For your homework, you’ll fine-tune GPT-3 to generate biographies from tables of information about a person. For instance, given

notable_type: mountaineer
name: Olev Vilhelmson
gender: male
nationality: Latvian
birth_date: 07 November 1876
birth_place: Jelgava, Latvia
death_date: 21 February 1952
death_place: Geneva, Switzerland
death_cause: pneumonia
resting_place: La Chaux-de-Fonds Cemetery
start_age: 12
notable_ascents: First ascent of Mt. Kebnekaise in 1894, Youngest person to climb All peaks higher than 4,000 meter 1895
final_ascent: Highest Peak in Sweden and Scandinavia
partnerships: Gustaf Bergmann, Björn Dunker
mother: Emilia Vilhelmina Bartlett
father: Gustav Vilhelmson
partner: Anna Hulthorst
children: Vilhelmina Bergman-Malmstroem, Elsa Bergman-Malmstroem

Your model will generate something like:

Olev Vilhelmson (7 November, 1876 - 21 February, 1952) was a Latvia. He was born in Jelgava, Latvia, His start age is 12. He had partnerships with Gustaf Bergmann and with Bjorn Dunker. His father was Gustav Vilhelmson and his mother was Emilia Vilhelmina Bartlett. Vilhelmson’s first ascent was Mt. Kebnekaise in 1894. He was also the youngest person to climb all peaks higher than 4,000 meters in 1895. He died of pneumonia on February 21, 1952 in Geneva, Switzerland. He was buried in the cemetery of Chaux-de-Fonds. He was married to Anna Hulthorst and had two children Vilhelmina Bergman-Malmstroem, Elsa Bergman-Malmstroem.
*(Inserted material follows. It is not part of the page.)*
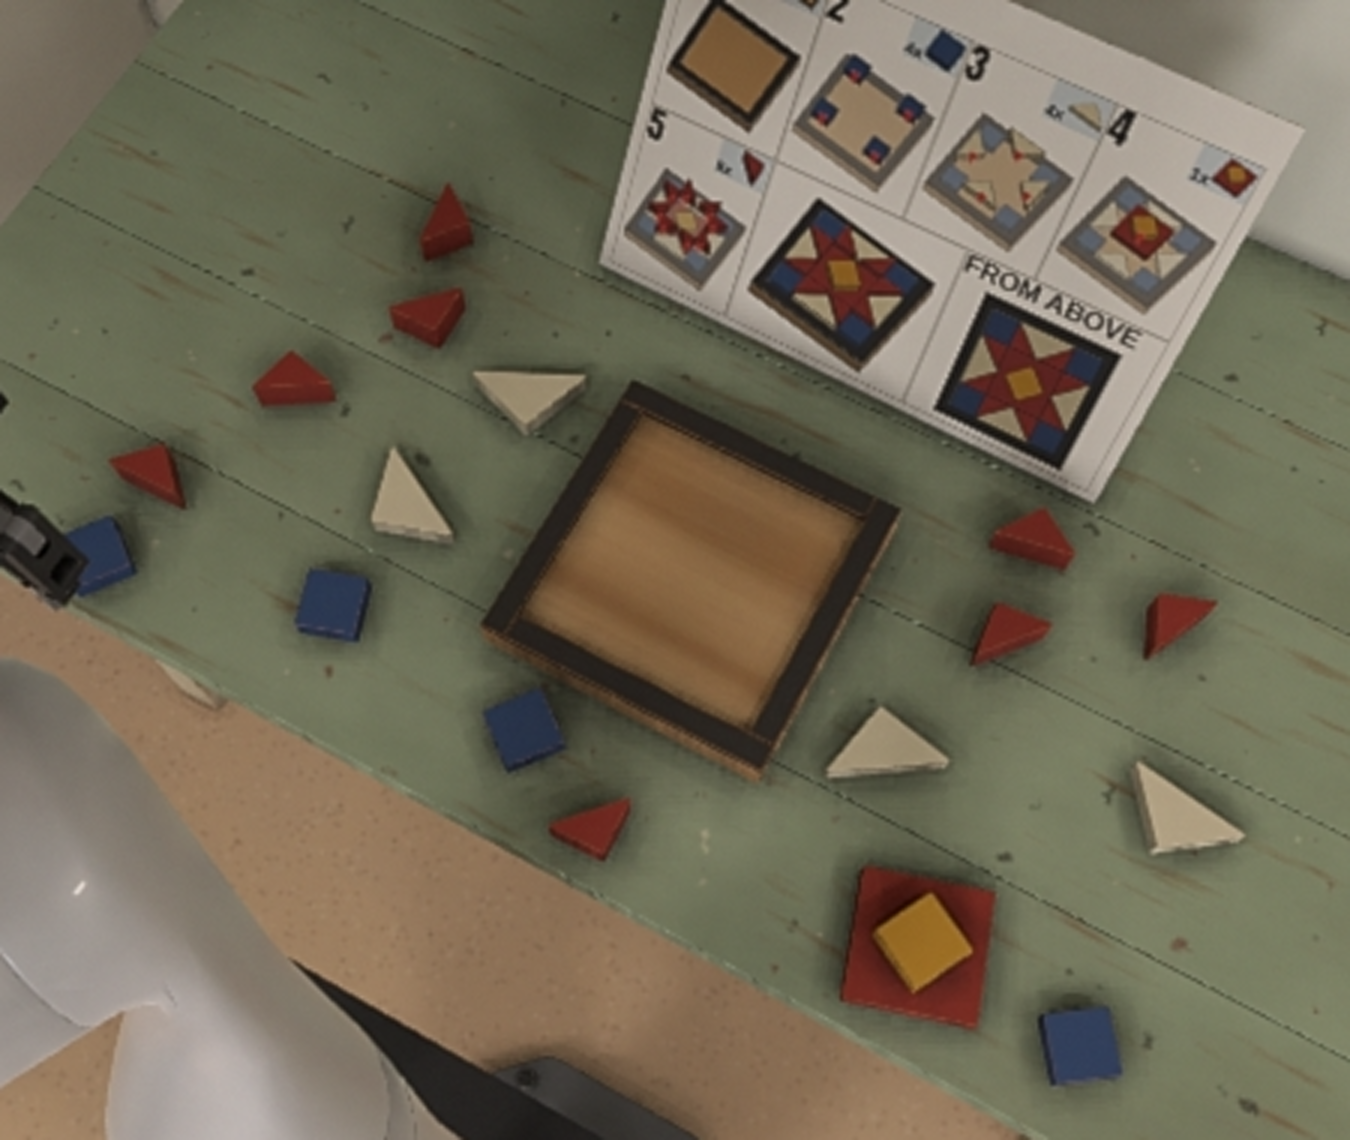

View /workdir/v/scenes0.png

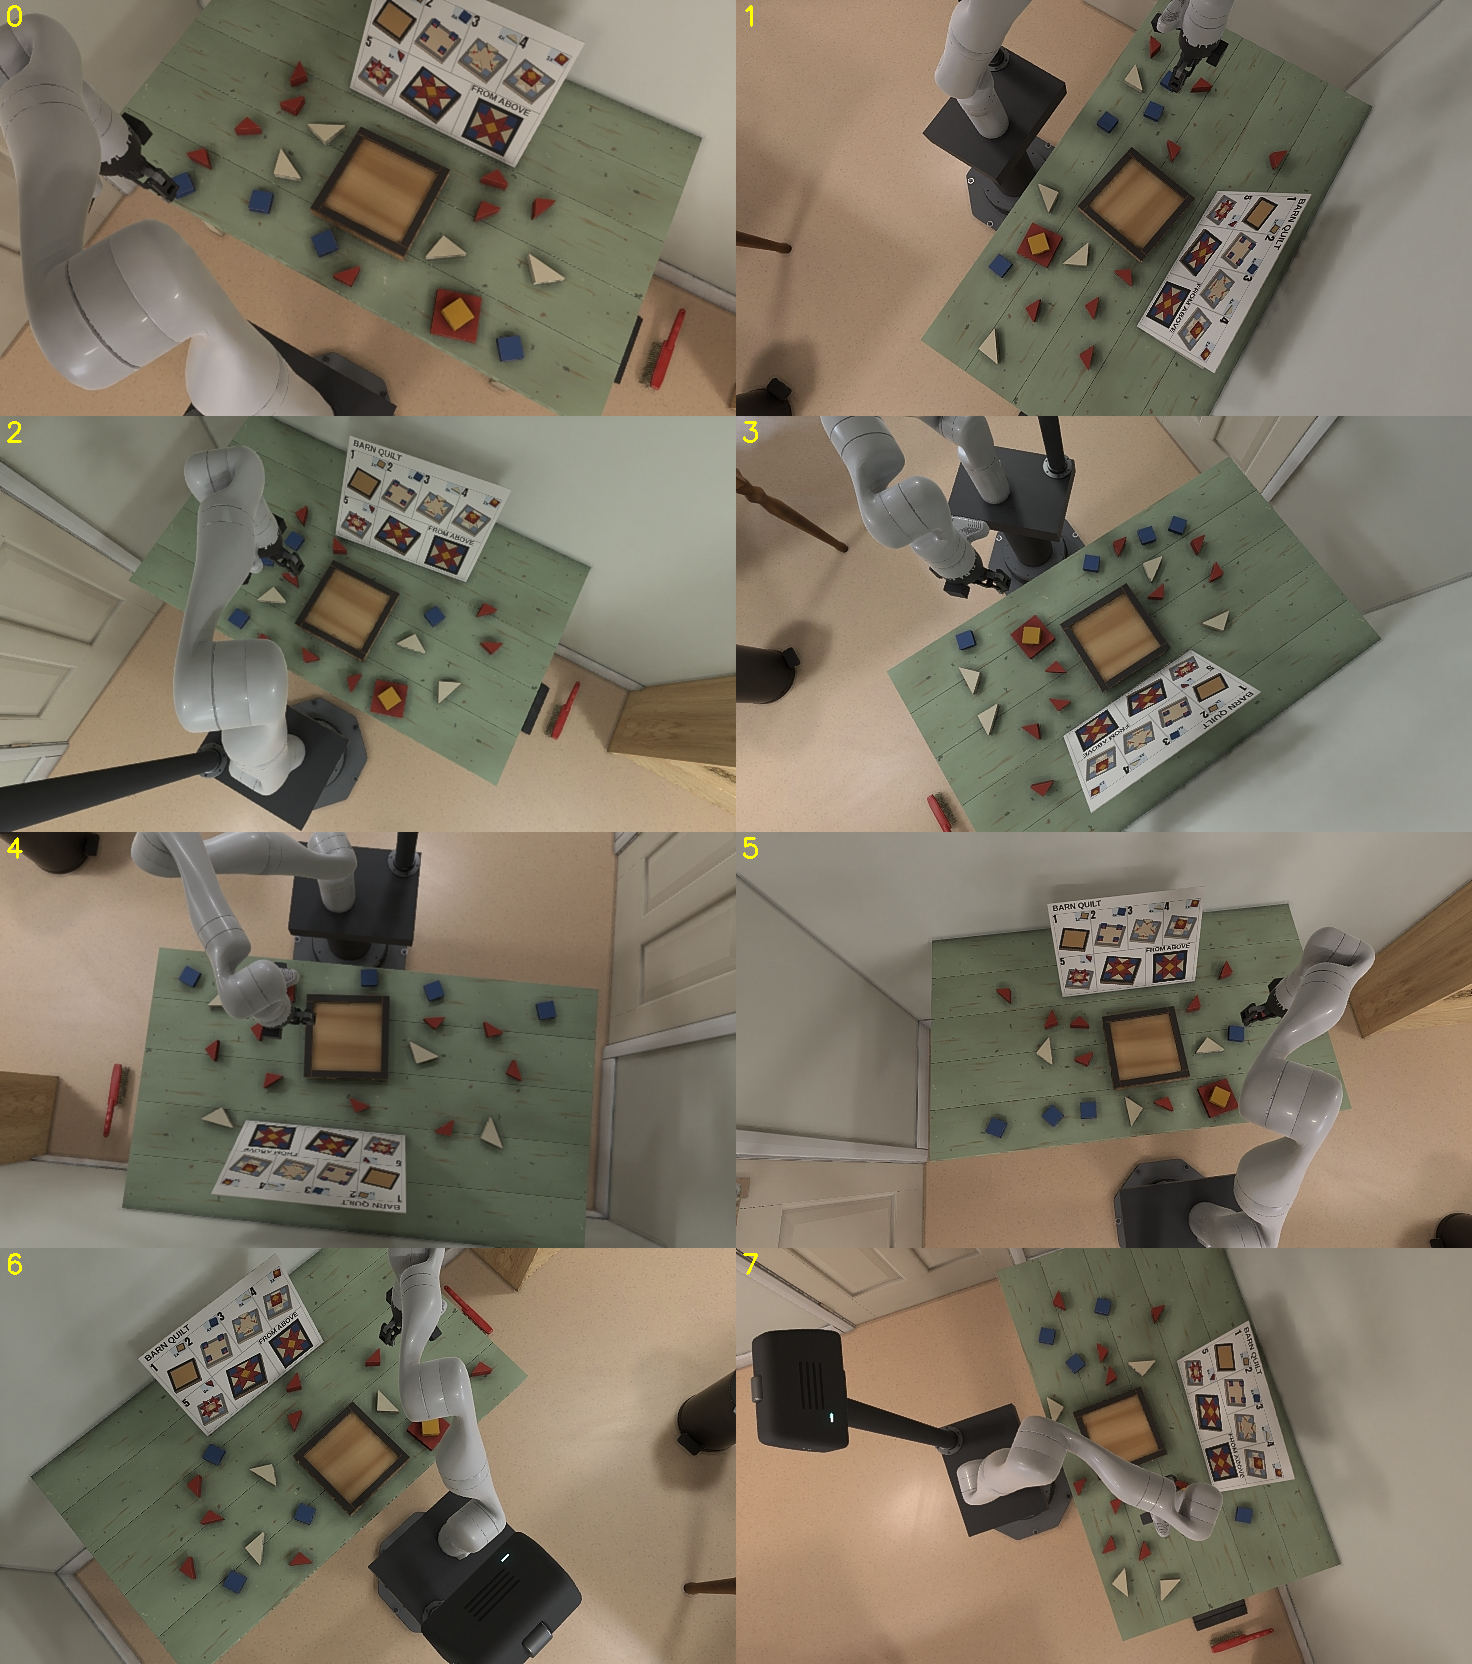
You’ll also fine tune a model to do the reverse direction. Given a Wikipedia style biography, your model will extract a table of information describing the person.

What to submit

Please submit your completed Colab Notebook to Gradescope. The notebook has several functions marked TODO that you will need to complete.

Remember to make a copy of the notebook into your own Drive by choosing “Save a Copy in Drive” from Colab’s “File” menu.

Recommended readings

OpenAI API Documentation
Language Models are Few-Shot Learners - Tom B. Brown, Benjamin Mann, Nick Ryder, Melanie Subbiah, Jared Kaplan, Prafulla Dhariwal, Arvind Neelakantan, Pranav Shyam, Girish Sastry, Amanda Askell, Sandhini Agarwal, Ariel Herbert-Voss, Gretchen Krueger, Tom Henighan, Rewon Child, Aditya Ramesh, Daniel M. Ziegler, Jeffrey Wu, Clemens Winter, Christopher Hesse, Mark Chen, Eric Sigler, Mateusz Litwin, Scott Gray, Benjamin Chess, Jack Clark, Christopher Berner, Sam McCandlish, Alec Radford, Ilya Sutskever, Dario Amodei. NeurIPs 2020.
Pre-train, Prompt, and Predict: A Systematic Survey of Prompting Methods in Natural Language Processing - Pengfei Liu, Weizhe Yuan, Jinlan Fu, Zhengbao Jiang, Hiroaki Hayashi, Graham Neubig. arXiv 2022.
Multitask Prompted Training Enables Zero-Shot Task Generalization - Victor Sanh, Albert Webson, Colin Raffel, Stephen H. Bach, Lintang Sutawika, Zaid Alyafeai, Antoine Chaffin, Arnaud Stiegler, Teven Le Scao, Arun Raja, Manan Dey, M Saiful Bari, Canwen Xu, Urmish Thakker, Shanya Sharma Sharma, Eliza Szczechla, Taewoon Kim, Gunjan Chhablani, Nihal Nayak, Debajyoti Datta, Jonathan Chang, Mike Tian-Jian Jiang, Han Wang, Matteo Manica, Sheng Shen, Zheng Xin Yong, Harshit Pandey, Rachel Bawden, Thomas Wang, Trishala Neeraj, Jos Rozen, Abheesht Sharma, Andrea Santilli, Thibault Fevry, Jason Alan Fries, Ryan Teehan, Tali Bers, Stella Biderman, Leo Gao, Thomas Wolf, Alexander M. Rush. arXiv 2022.